Summary: Сеть биткоина преодолела порог эмиссии в 20 млн монет

Published: 1 month and 17 days ago
Based on article from CoinTelegraph

Bitcoin Nears Its Supply Cap: The 20 Million Milestone and Beyond

Bitcoin has reached a pivotal moment in its journey, with the 20 millionth coin successfully mined, marking a significant step towards its hard-capped supply limit. This milestone, achieved on March 9, 2026, at block 940,000, underscores the inherent scarcity of the digital asset and sets the stage for dramatic shifts in its market dynamics. With 95% of the total 21 million Bitcoins now in circulation, the focus intensifies on the remaining supply and its profound implications for the cryptocurrency's future.

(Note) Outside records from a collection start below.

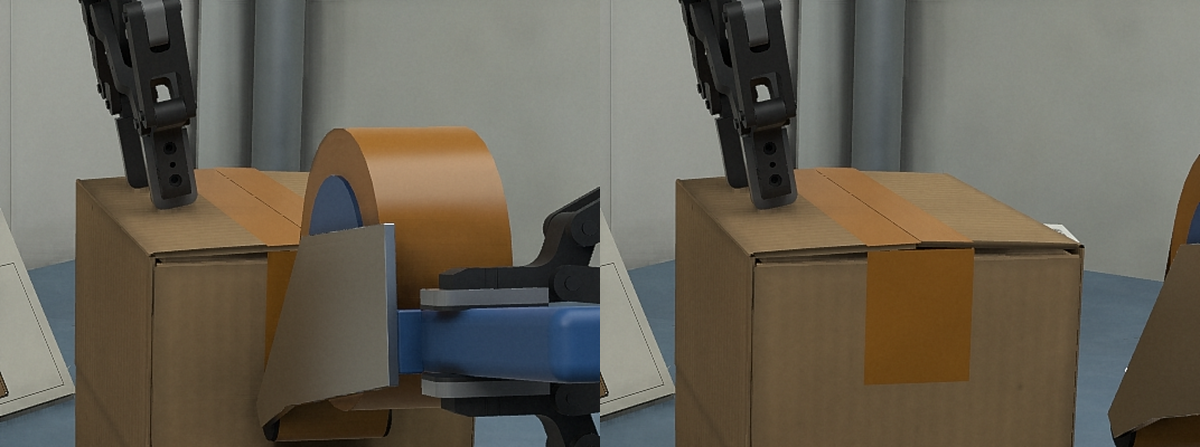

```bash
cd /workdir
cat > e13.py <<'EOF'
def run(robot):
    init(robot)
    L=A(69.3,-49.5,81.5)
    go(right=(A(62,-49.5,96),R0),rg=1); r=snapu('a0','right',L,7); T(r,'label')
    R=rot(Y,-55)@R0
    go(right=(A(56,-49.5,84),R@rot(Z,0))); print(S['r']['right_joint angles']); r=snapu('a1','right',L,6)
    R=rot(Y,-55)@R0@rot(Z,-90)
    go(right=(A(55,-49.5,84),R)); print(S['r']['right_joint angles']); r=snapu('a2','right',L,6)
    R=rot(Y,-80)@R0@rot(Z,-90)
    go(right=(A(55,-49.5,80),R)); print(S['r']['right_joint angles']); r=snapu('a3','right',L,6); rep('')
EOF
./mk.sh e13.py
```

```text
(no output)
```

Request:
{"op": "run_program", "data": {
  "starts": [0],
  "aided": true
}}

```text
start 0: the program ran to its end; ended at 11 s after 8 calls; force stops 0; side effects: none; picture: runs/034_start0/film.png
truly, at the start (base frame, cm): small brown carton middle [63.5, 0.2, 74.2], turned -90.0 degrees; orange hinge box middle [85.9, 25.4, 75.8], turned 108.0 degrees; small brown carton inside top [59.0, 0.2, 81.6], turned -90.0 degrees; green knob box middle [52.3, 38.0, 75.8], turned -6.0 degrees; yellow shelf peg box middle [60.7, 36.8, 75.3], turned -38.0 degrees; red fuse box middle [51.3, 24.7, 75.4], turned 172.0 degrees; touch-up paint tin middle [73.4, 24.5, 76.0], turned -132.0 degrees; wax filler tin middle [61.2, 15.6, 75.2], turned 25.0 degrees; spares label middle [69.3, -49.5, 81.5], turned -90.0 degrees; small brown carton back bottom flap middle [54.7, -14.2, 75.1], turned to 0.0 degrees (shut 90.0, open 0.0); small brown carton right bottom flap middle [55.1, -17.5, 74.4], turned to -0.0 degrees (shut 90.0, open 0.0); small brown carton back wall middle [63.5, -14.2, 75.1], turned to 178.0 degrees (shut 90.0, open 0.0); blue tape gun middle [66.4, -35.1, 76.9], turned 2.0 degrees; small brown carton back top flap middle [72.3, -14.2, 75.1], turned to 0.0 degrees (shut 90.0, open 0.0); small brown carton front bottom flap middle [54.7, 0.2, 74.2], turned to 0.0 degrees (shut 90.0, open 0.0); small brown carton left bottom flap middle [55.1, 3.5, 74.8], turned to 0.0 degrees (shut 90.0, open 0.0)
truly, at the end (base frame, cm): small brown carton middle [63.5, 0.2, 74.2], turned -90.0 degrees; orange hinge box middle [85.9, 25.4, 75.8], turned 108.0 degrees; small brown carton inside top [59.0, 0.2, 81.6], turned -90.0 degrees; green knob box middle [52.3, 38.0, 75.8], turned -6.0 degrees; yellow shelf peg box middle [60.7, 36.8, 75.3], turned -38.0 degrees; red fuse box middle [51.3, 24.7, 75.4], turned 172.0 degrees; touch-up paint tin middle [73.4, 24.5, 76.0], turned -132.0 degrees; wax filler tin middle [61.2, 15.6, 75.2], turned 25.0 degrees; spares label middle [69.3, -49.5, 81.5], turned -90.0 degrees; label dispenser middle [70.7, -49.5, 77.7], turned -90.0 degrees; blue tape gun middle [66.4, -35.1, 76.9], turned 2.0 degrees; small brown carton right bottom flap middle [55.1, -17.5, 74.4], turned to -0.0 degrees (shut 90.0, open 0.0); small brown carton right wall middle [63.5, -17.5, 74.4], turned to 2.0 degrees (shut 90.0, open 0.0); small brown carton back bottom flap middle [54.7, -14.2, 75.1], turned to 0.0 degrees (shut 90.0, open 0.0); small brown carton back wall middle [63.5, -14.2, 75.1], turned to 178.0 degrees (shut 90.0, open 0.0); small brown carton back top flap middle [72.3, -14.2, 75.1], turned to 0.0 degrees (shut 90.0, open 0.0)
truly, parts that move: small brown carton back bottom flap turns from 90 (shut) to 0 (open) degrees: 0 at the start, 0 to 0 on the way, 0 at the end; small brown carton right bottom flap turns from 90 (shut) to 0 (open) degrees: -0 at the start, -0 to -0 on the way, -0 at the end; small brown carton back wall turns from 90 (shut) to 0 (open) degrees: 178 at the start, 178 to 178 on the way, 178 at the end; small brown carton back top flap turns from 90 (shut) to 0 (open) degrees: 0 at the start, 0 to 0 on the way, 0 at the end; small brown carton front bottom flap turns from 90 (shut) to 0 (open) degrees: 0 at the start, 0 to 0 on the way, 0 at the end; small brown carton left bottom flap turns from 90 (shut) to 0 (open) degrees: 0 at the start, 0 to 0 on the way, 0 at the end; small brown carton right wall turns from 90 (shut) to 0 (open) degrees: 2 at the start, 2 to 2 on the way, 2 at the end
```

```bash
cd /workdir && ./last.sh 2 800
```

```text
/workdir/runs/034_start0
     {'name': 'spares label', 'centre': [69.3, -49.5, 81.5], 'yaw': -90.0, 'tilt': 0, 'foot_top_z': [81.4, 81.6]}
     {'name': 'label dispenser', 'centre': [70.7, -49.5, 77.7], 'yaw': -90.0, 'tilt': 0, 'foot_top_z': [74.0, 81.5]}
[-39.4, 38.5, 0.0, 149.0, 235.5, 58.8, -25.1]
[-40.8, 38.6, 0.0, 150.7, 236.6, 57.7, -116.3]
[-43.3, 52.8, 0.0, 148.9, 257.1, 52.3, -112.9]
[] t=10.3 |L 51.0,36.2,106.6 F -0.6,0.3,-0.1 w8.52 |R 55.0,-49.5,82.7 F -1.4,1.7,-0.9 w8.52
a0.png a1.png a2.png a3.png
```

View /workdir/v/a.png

The Long Road to 21 Million

Despite 20 million Bitcoins already being mined, the journey to the final 21 million is projected to span over a century. The remaining 1 million BTC will be distributed among network participants over the next 114 years, with the full emission expected around 2140. This paradox is due to Bitcoin's halving mechanism, which automatically reduces the daily generation of new coins by half approximately every four years. Currently, around 450 new coins are generated daily, a figure that will continue to diminish, ensuring a gradual and predictable release of the remaining supply.

Impending Supply Shock

Experts are increasingly warning of an impending "supply shock" in the Bitcoin market, predicted to occur between 2026 and 2028. This isn't merely a consequence of nearing the 21 million cap, but rather a sharp reduction in available coins coinciding with relentlessly growing demand. Key factors driving this scarcity include aggressive accumulation through spot ETFs and direct purchases by state treasuries. The effect is further amplified by the actions of long-term holders who keep their assets off exchanges, and the natural loss of access to older wallets, effectively removing Bitcoins from active circulation permanently. This confluence of shrinking accessible supply and escalating demand is expected to create a severe liquidity deficit, potentially leading to significant price volatility.